At the Prindle Institute for Ethics on Saturday, April 5, students and faculty escaped the rainy morning to listen to several speakers talk at the Global Health Symposium sponsored by the Tumaini Foundation. Leaders on pressing Global Health issues provided an opportunity for all in attendance to learn.
The event hosted a variety of speakers, including Associate Professor of Biology Chris Hall from Berry University’s talk on the “One Health” approach—a concept that no population exists independent from another or from the environment they share, requiring we understand all the populations and the environment in which they live.
American author, YouTuber and philanthropist John Green also came to talk about his new book released in March 2025, ”Everything Is Tuberculosis: The History and Persistence of Our Deadliest Infection.”
John Green, Partners in Health (PIH) Board Member, began his talk with his original focus on maternal health and Sierra Leone. For generations, the country has struggled with providing safe maternal healthcare.
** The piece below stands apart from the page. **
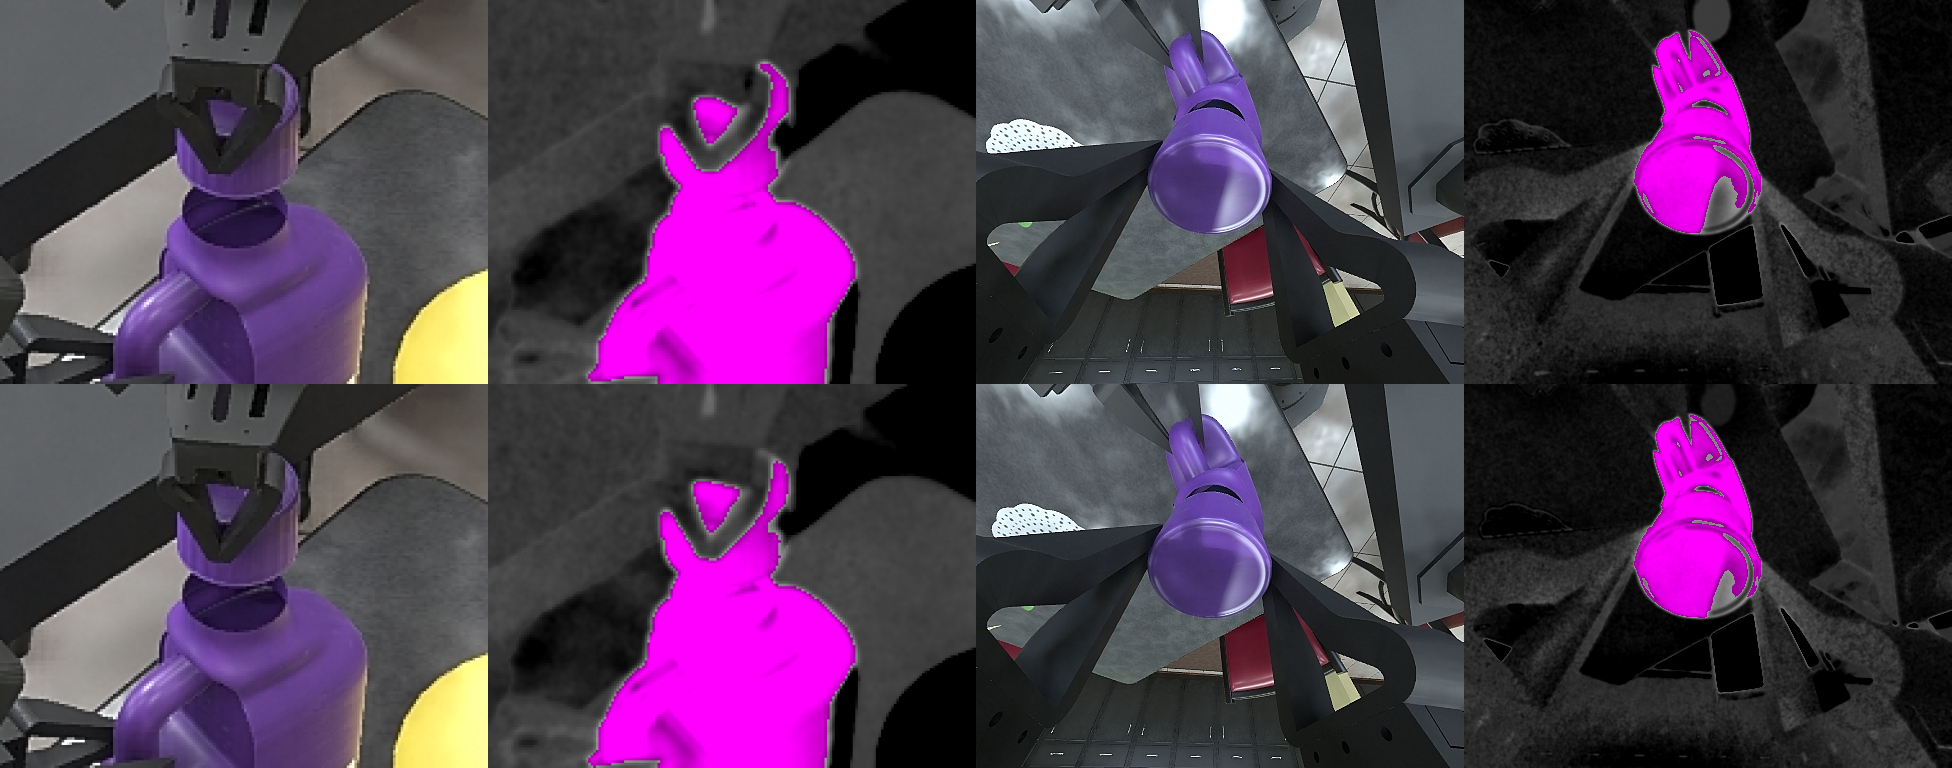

In 2017, 1-in-17 women could expect to die in pregnancy or childbirth in Sierra Leone. Green talked about how ministries of health have helped reduce maternal mortality by 70% since then.
In March 2019, Green visited several clinics in Sierra Leone in a profoundly impoverished community. During the last day, Green visited a tuberculosis hospital. Although reluctant to, Green said it changed his life.
When Green tiredly walked in, a child named Henry, the same name as his son, physically grabbed him by the shirt and walked him around the hospital. They spoke in-depth about the hospital, travelling to the laboratory to look at a tuberculosis sample. They then went to the wards to see patients with tuberculosis.
“I have never seen people this sick before. I was shocked by it,” Green said.
Called the robber of youth, tuberculosis often killed people at a young age throughout human history. Being around since before humans, the mycobacterium impacts the lungs, where the body’s immune system can surround it to form tubercles.
Although curable, tuberculosis often takes four to six months of antibiotics to treat and sometimes much longer. It would come to Green’s knowledge that Henry was on the last available regiment of antibiotics.
“I think of tuberculosis and our response to it as a staircase. At the top of the staircase, we eliminate tuberculosis. We know we can get to the top of the staircase. For the vast majority of human history, we are at the bottom stair.”
While racializing the disease has caused steps down, some understanding of the disease has helped us step up. Identifying it as infectious and as a bacteria helped lower the rates of tuberculosis. Vaccine development, lung deflation, antibiotics and wide-spread screening has helped to reign in the tuberculosis problem to where society is today. However, Henry’s story tells a tale that the problem is far from over and that we are falling down the stairs again.
“The real cause of tuberculosis is human-built systems in the 21st century. We are the cause but that also means we are the solution,” Green said.
When tuberculosis ceased to be a problem in the United States, pharmaceutical companies lost the incentive to continue tuberculosis research. Since then, the bacterium has had the chance to become resistant to those old drugs, which is especially a problem in places such as Sierra Leone where those drugs are ineffective.
“This is not the end of the story, this is the middle of the story,” Green said.
Green said that to end the story of tuberculosis, almost 25 billion dollars are needed. Almost certainly, Green mentioned, that will have to be a sacrifice from the rich world. Although it would be hard to eradicate, we could eliminate it as a public health crisis.
Henry was able to receive personalized antibiotic care and cure his tuberculosis. Although he spent several years away from school, Henry was able to finish high school and enroll at the University of Sierra Leone, where he is now a junior. Green hopes that in the future everyone who lives with tuberculosis will receive the care that Henry did.
Professor of Sociology Bernice Pescosolido from Indiana University focused her talk on “Stigma and Global Mental Health.” Also at the symposium, Dr. Anatole Manzi from Harvard Medical School and Partners in Health discussed “Reimagining Global Health - A Call for Collective Optimism.”